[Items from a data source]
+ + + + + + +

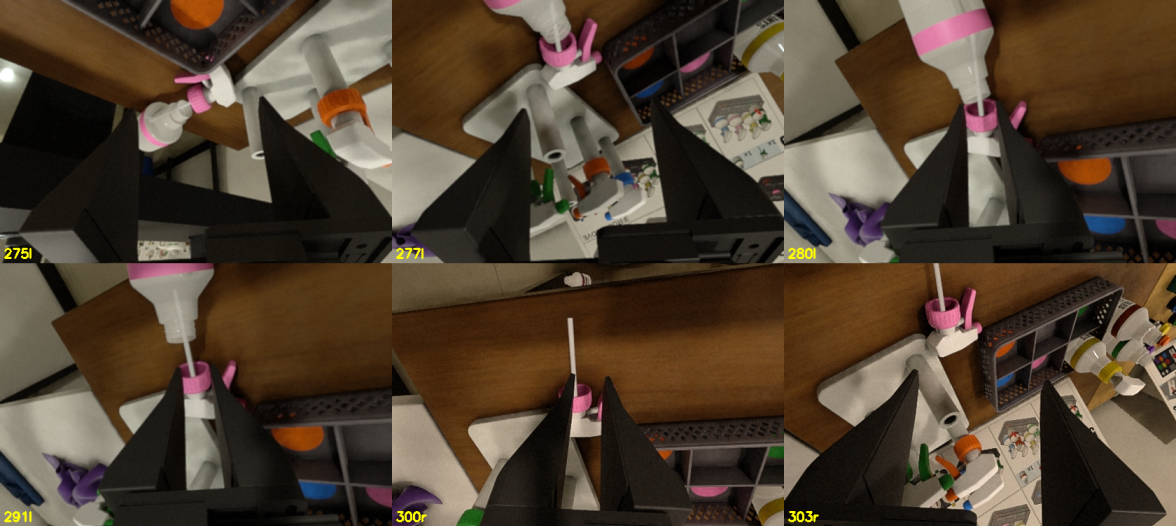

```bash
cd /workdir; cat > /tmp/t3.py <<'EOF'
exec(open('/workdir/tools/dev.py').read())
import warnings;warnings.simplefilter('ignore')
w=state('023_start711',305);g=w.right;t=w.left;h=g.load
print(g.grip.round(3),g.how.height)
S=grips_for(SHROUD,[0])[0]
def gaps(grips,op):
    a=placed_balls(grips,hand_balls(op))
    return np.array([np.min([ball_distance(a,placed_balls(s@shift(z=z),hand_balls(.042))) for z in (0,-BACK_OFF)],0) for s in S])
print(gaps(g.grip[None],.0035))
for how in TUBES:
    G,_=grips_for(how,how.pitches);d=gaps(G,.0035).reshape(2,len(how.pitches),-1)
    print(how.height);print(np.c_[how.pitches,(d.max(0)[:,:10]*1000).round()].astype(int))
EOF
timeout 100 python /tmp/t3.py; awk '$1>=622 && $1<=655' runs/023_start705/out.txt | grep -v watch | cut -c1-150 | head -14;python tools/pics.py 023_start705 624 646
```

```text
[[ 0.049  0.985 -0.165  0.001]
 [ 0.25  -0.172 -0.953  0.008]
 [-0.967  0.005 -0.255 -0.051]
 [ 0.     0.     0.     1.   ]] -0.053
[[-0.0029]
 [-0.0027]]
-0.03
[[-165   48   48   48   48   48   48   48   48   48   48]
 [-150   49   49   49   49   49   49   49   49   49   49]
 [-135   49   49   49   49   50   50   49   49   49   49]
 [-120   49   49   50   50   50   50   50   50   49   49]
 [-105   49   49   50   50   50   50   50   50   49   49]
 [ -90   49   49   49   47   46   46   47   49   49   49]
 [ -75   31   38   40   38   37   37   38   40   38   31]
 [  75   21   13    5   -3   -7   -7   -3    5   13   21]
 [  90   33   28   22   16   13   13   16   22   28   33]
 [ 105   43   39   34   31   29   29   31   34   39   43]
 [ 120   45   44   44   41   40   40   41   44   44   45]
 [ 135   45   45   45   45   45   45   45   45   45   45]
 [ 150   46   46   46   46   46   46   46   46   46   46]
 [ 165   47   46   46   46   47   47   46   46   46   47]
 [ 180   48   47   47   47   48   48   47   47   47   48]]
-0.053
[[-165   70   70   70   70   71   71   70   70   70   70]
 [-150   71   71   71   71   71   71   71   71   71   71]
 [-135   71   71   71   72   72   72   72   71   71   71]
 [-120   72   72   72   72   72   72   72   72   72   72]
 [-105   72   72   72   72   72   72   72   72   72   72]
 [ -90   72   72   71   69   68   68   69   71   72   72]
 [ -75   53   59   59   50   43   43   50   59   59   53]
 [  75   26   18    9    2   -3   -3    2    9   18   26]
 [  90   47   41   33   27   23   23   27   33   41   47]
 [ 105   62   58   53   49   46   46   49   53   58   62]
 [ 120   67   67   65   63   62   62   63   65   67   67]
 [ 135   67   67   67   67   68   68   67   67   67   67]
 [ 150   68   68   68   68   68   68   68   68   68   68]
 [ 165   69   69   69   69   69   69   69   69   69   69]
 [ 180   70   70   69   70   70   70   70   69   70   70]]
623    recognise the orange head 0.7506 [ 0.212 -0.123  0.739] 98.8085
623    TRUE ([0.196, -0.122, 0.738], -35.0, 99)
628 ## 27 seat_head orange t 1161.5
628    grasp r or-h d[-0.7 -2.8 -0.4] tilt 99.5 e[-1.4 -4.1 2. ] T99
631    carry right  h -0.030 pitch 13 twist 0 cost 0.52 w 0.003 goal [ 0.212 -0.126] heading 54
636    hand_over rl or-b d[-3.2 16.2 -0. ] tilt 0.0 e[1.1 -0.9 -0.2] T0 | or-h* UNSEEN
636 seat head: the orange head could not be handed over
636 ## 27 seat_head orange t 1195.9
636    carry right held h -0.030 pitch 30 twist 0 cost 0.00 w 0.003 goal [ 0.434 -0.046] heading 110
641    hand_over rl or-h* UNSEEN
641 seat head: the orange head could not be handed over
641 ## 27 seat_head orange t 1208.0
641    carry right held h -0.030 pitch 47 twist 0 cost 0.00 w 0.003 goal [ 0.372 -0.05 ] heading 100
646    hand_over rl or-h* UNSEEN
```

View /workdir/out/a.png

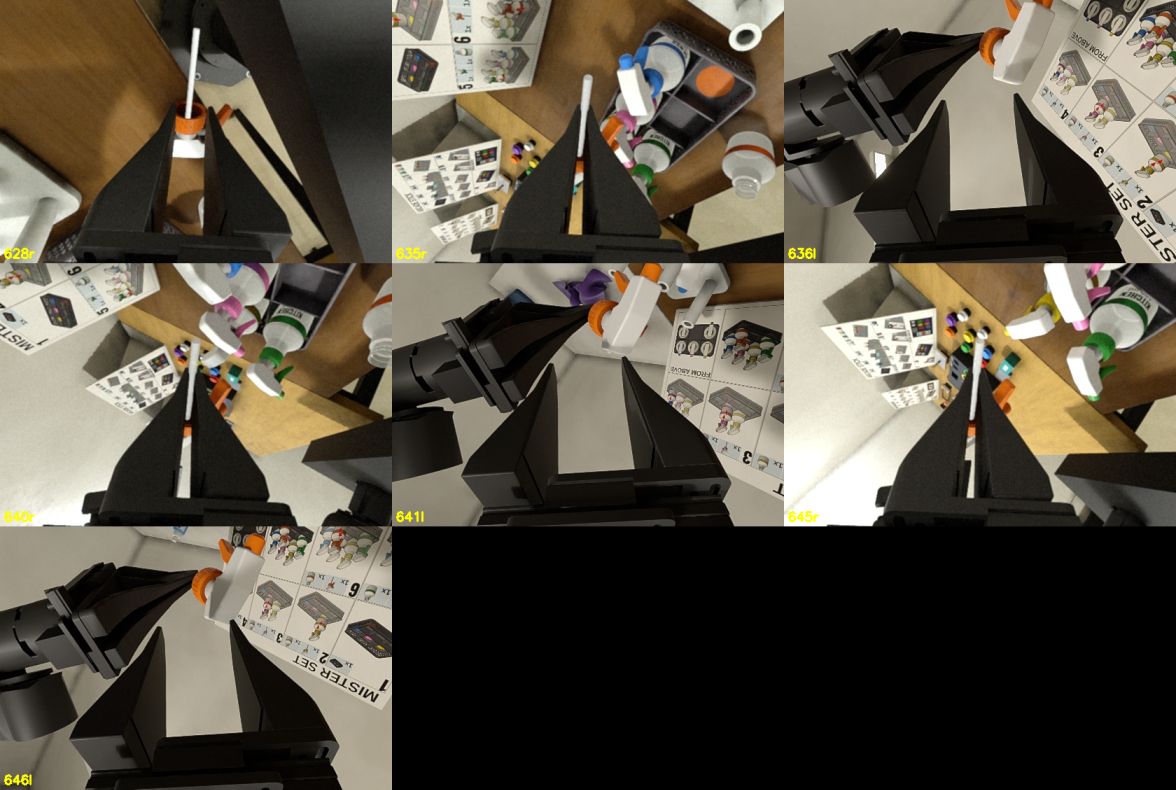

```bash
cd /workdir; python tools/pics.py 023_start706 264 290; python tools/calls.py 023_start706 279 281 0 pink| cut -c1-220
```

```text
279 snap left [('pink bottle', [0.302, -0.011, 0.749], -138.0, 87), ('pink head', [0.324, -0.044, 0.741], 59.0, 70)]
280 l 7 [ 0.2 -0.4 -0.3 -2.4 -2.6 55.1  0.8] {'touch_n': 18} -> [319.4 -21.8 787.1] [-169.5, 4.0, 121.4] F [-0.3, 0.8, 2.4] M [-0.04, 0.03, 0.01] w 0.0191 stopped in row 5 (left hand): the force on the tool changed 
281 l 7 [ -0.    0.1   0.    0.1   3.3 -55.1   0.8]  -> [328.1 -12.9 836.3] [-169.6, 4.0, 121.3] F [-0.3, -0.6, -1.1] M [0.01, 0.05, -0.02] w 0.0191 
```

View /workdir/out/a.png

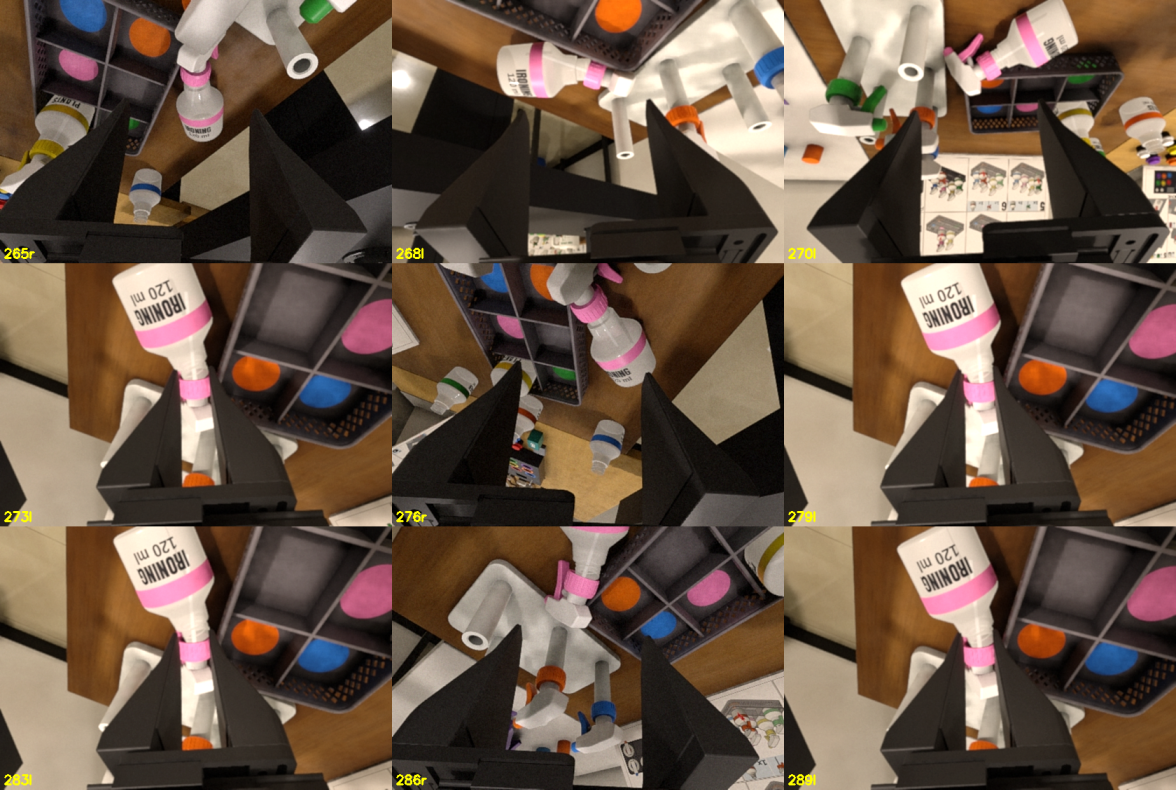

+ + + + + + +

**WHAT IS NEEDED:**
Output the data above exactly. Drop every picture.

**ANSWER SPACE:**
```bash
cd /workdir; cat > /tmp/t3.py <<'EOF'
exec(open('/workdir/tools/dev.py').read())
import warnings;warnings.simplefilter('ignore')
w=state('023_start711',305);g=w.right;t=w.left;h=g.load
print(g.grip.round(3),g.how.height)
S=grips_for(SHROUD,[0])[0]
def gaps(grips,op):
    a=placed_balls(grips,hand_balls(op))
    return np.array([np.min([ball_distance(a,placed_balls(s@shift(z=z),hand_balls(.042))) for z in (0,-BACK_OFF)],0) for s in S])
print(gaps(g.grip[None],.0035))
for how in TUBES:
    G,_=grips_for(how,how.pitches);d=gaps(G,.0035).reshape(2,len(how.pitches),-1)
    print(how.height);print(np.c_[how.pitches,(d.max(0)[:,:10]*1000).round()].astype(int))
EOF
timeout 100 python /tmp/t3.py; awk '$1>=622 && $1<=655' runs/023_start705/out.txt | grep -v watch | cut -c1-150 | head -14;python tools/pics.py 023_start705 624 646
```

```text
[[ 0.049  0.985 -0.165  0.001]
 [ 0.25  -0.172 -0.953  0.008]
 [-0.967  0.005 -0.255 -0.051]
 [ 0.     0.     0.     1.   ]] -0.053
[[-0.0029]
 [-0.0027]]
-0.03
[[-165   48   48   48   48   48   48   48   48   48   48]
 [-150   49   49   49   49   49   49   49   49   49   49]
 [-135   49   49   49   49   50   50   49   49   49   49]
 [-120   49   49   50   50   50   50   50   50   49   49]
 [-105   49   49   50   50   50   50   50   50   49   49]
 [ -90   49   49   49   47   46   46   47   49   49   49]
 [ -75   31   38   40   38   37   37   38   40   38   31]
 [  75   21   13    5   -3   -7   -7   -3    5   13   21]
 [  90   33   28   22   16   13   13   16   22   28   33]
 [ 105   43   39   34   31   29   29   31   34   39   43]
 [ 120   45   44   44   41   40   40   41   44   44   45]
 [ 135   45   45   45   45   45   45   45   45   45   45]
 [ 150   46   46   46   46   46   46   46   46   46   46]
 [ 165   47   46   46   46   47   47   46   46   46   47]
 [ 180   48   47   47   47   48   48   47   47   47   48]]
-0.053
[[-165   70   70   70   70   71   71   70   70   70   70]
 [-150   71   71   71   71   71   71   71   71   71   71]
 [-135   71   71   71   72   72   72   72   71   71   71]
 [-120   72   72   72   72   72   72   72   72   72   72]
 [-105   72   72   72   72   72   72   72   72   72   72]
 [ -90   72   72   71   69   68   68   69   71   72   72]
 [ -75   53   59   59   50   43   43   50   59   59   53]
 [  75   26   18    9    2   -3   -3    2    9   18   26]
 [  90   47   41   33   27   23   23   27   33   41   47]
 [ 105   62   58   53   49   46   46   49   53   58   62]
 [ 120   67   67   65   63   62   62   63   65   67   67]
 [ 135   67   67   67   67   68   68   67   67   67   67]
 [ 150   68   68   68   68   68   68   68   68   68   68]
 [ 165   69   69   69   69   69   69   69   69   69   69]
 [ 180   70   70   69   70   70   70   70   69   70   70]]
623    recognise the orange head 0.7506 [ 0.212 -0.123  0.739] 98.8085
623    TRUE ([0.196, -0.122, 0.738], -35.0, 99)
628 ## 27 seat_head orange t 1161.5
628    grasp r or-h d[-0.7 -2.8 -0.4] tilt 99.5 e[-1.4 -4.1 2. ] T99
631    carry right  h -0.030 pitch 13 twist 0 cost 0.52 w 0.003 goal [ 0.212 -0.126] heading 54
636    hand_over rl or-b d[-3.2 16.2 -0. ] tilt 0.0 e[1.1 -0.9 -0.2] T0 | or-h* UNSEEN
636 seat head: the orange head could not be handed over
636 ## 27 seat_head orange t 1195.9
636    carry right held h -0.030 pitch 30 twist 0 cost 0.00 w 0.003 goal [ 0.434 -0.046] heading 110
641    hand_over rl or-h* UNSEEN
641 seat head: the orange head could not be handed over
641 ## 27 seat_head orange t 1208.0
641    carry right held h -0.030 pitch 47 twist 0 cost 0.00 w 0.003 goal [ 0.372 -0.05 ] heading 100
646    hand_over rl or-h* UNSEEN
```

View /workdir/out/a.png


```bash
cd /workdir; python tools/pics.py 023_start706 264 290; python tools/calls.py 023_start706 279 281 0 pink| cut -c1-220
```

```text
279 snap left [('pink bottle', [0.302, -0.011, 0.749], -138.0, 87), ('pink head', [0.324, -0.044, 0.741], 59.0, 70)]
280 l 7 [ 0.2 -0.4 -0.3 -2.4 -2.6 55.1  0.8] {'touch_n': 18} -> [319.4 -21.8 787.1] [-169.5, 4.0, 121.4] F [-0.3, 0.8, 2.4] M [-0.04, 0.03, 0.01] w 0.0191 stopped in row 5 (left hand): the force on the tool changed 
281 l 7 [ -0.    0.1   0.    0.1   3.3 -55.1   0.8]  -> [328.1 -12.9 836.3] [-169.6, 4.0, 121.3] F [-0.3, -0.6, -1.1] M [0.01, 0.05, -0.02] w 0.0191 
```

View /workdir/out/a.png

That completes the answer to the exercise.